El drama familiar que rodea a Angie Jibaja ha tomado un giro devastador en este jueves, 15 de enero de 2026.
Lo que inicialmente se anunció como un milagroso y pacífico reencuentro entre la denominada “chica de los tatuajes” y sus hijos tras más de cinco años de distanciamiento, ha terminado por estallar en una nueva crisis de rechazo y dolor.

A pesar de que Jibaja se mostró conmovida en un reciente podcast, asegurando haber alcanzado una paz profunda tras ver a sus pequeños, la realidad detrás de las cámaras contada por Romina Gachoy revela una fractura emocional que parece, por ahora, irreparable.
La llegada de Angie Jibaja a Lima a finales de diciembre de 2025 despertó una ola de especulaciones.
Tras años de batallas legales y mediáticas con Jean Paul Santa María y Romina Gachoy, la exmodelo buscó un acercamiento que fue gestionado inicialmente por su madre, Maggie Liza.
Gachoy, quien ha criado a los menores durante este lustro, aceptó facilitar el contacto bajo una condición innegociable: que los propios niños estuvieran de acuerdo.
Sin embargo, los primeros intentos fueron un fracaso rotundo.
Según relató la modelo uruguaya, al proponerles la idea del encuentro, la respuesta de los menores fue un tajante “No quiero, mami.
No me siento cómodo”.
Fue la propia Romina quien, en un acto de empatía que Angie agradeció públicamente en un primer momento, intercedió ante los niños para darles “una oportunidad más”.
“No perdemos nada”, les dijo, logrando finalmente que los menores accedieran a compartir un almuerzo con su madre biológica.
Angie describió ese día como el “más importante de su vida”, afirmando incluso que después de verlos pudo dormir una noche entera con tranquilidad, algo que no lograba en años.
La emoción de Jibaja fue tal que decidió postergar su vuelo de regreso para pasar las fiestas de Navidad y Año Nuevo en Perú, con la esperanza de reconstruir el vínculo.

No obstante, la tregua duró apenas un suspiro.
Mientras Angie se deshacía en elogios hacia Romina Gachoy en entrevistas, tildándola de mujer “sacrificada” y “valiente”, en el mundo digital la historia era otra.
Jean Paul Santa María alertó sobre una publicación polémica de Jibaja donde cuestionaba la validez de la familia construida por él y Gachoy en solo cinco años, comparándola con los años que ella los tuvo “en su barriga”.
Este ataque indirecto a la estabilidad que los niños consideran su hogar fue el detonante del colapso final.

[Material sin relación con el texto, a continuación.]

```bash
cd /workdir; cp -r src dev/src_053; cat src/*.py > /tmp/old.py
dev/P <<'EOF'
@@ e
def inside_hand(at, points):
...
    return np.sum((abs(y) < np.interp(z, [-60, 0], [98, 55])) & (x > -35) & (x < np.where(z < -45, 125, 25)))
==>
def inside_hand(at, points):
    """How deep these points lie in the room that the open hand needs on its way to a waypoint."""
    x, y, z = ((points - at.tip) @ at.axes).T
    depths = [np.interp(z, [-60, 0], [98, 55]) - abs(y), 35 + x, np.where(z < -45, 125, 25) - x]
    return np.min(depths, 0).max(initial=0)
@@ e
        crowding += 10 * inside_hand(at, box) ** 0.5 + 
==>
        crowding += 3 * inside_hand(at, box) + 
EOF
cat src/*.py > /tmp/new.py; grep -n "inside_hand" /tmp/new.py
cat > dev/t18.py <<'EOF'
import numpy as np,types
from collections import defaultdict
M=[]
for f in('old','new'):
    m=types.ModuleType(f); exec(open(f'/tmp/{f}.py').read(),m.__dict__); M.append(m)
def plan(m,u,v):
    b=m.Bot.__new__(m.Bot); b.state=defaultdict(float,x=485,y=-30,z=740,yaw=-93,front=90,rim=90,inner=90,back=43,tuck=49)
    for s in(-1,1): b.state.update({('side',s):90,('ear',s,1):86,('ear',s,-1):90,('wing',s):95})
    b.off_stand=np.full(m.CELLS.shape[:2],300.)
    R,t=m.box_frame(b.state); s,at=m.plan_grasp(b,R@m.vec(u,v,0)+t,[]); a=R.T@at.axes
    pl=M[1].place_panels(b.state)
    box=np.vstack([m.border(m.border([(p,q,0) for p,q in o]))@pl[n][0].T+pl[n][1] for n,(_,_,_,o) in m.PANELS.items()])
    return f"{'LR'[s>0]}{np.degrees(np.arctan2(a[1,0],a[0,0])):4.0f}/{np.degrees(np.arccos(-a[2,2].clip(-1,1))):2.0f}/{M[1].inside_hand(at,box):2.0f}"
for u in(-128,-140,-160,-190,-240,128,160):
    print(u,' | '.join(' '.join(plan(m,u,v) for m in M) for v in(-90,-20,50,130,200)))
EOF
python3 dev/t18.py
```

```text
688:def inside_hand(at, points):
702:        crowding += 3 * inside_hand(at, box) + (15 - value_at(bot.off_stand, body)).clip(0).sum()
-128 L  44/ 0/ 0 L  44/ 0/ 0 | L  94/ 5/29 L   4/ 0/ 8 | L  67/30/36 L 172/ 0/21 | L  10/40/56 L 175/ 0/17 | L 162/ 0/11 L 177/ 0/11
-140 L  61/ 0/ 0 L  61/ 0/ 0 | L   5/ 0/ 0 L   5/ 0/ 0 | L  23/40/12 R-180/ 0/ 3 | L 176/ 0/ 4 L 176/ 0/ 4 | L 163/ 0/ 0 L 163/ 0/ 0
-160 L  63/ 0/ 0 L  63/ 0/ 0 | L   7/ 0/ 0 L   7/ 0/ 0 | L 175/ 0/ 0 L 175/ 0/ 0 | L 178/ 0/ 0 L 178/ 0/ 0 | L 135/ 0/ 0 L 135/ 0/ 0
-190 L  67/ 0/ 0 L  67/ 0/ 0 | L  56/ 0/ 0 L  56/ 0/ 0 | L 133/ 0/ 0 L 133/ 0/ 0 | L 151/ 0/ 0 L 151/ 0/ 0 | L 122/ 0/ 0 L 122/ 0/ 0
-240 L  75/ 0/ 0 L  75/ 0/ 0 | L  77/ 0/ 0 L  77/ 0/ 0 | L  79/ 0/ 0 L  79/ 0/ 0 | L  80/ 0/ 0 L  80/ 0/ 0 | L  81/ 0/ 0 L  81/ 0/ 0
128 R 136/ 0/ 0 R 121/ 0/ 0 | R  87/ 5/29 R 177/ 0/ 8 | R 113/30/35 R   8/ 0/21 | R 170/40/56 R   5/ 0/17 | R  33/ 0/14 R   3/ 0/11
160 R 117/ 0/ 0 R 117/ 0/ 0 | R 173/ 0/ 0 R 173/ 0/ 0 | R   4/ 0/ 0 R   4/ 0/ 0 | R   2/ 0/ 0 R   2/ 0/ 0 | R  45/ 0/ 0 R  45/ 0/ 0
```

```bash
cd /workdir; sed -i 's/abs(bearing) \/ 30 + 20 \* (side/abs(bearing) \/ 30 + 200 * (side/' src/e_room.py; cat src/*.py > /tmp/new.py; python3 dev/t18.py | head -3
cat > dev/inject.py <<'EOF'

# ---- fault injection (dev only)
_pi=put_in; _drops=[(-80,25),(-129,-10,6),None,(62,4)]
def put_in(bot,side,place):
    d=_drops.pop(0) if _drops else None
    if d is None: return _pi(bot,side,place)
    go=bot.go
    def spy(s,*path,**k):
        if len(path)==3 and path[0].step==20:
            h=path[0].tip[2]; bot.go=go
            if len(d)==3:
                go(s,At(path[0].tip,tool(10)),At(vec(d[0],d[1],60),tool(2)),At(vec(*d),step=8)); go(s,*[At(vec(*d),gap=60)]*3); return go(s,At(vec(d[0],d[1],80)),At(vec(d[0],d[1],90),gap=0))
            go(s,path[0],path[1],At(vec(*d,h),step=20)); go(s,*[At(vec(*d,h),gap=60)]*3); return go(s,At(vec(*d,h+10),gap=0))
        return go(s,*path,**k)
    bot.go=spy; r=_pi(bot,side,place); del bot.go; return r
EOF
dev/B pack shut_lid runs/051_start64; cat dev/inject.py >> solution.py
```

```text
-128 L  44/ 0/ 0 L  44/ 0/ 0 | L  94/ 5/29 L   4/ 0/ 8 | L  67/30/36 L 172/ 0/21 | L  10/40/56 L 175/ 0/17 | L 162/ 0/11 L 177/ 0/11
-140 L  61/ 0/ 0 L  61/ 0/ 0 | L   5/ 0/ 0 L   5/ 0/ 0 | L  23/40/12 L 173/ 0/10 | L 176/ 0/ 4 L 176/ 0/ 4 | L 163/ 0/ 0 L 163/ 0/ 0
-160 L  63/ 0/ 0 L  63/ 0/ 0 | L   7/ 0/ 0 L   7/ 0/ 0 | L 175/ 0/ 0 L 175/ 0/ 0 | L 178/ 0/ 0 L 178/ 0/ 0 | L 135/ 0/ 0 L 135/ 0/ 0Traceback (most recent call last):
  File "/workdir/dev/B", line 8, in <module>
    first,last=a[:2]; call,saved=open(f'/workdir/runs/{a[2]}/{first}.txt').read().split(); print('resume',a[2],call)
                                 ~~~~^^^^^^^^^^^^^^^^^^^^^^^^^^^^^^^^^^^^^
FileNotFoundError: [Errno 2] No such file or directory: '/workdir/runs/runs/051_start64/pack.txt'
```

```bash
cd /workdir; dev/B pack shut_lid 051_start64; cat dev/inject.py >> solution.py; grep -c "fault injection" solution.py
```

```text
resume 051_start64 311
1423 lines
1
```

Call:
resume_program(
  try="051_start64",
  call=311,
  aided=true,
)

El golpe de gracia llegó a través del hijo mayor.
Fue él quien, al enterarse de que su madre biológica seguía utilizando sus redes sociales para lanzar dardos contra Romina —la mujer a la que él llama mamá—, decidió cortar todo vínculo.
“Mami, ya no quiero verla.
No quiero nada de ella y la voy a bloquear”, fueron las crudas palabras que el menor le dirigió a Gachoy, según las declaraciones de esta última.
Para los hijos de Jibaja, la lealtad hacia quienes los han cuidado durante su crecimiento pesa mucho más que el vínculo biológico, especialmente cuando este último viene acompañado de inestabilidad mediática.
Hoy, 15 de enero de 2026, la situación es crítica.
Angie Jibaja se encuentra en una encrucijada: mientras proclama un amor incondicional y una supuesta alianza con Romina bajo la frase “ya no somos una, sino somos dos mamás”, sus acciones en redes sociales siguen saboteando su propia redención.
El hijo mayor ha sido claro en su decisión de bloqueo, una medida que refleja el hartazgo de una generación de niños que ha crecido bajo el escrutinio público y las constantes decepciones de una madre que prometió “no embarrarla esta vez” y terminó incumpliendo su palabra a los pocos días.
El entorno de Jean Paul Santa María y Romina Gachoy se mantiene firme en proteger la salud mental de los menores.
Para ellos, el almuerzo que debía ser el inicio de una sanación se convirtió en el recordatorio de por qué el distanciamiento fue necesario.
La opinión pública en Perú se divide una vez más, pero el veredicto de los propios hijos de Angie parece ser el más doloroso y definitivo de todos: el respeto se gana con coherencia, no solo con apariciones en podcasts.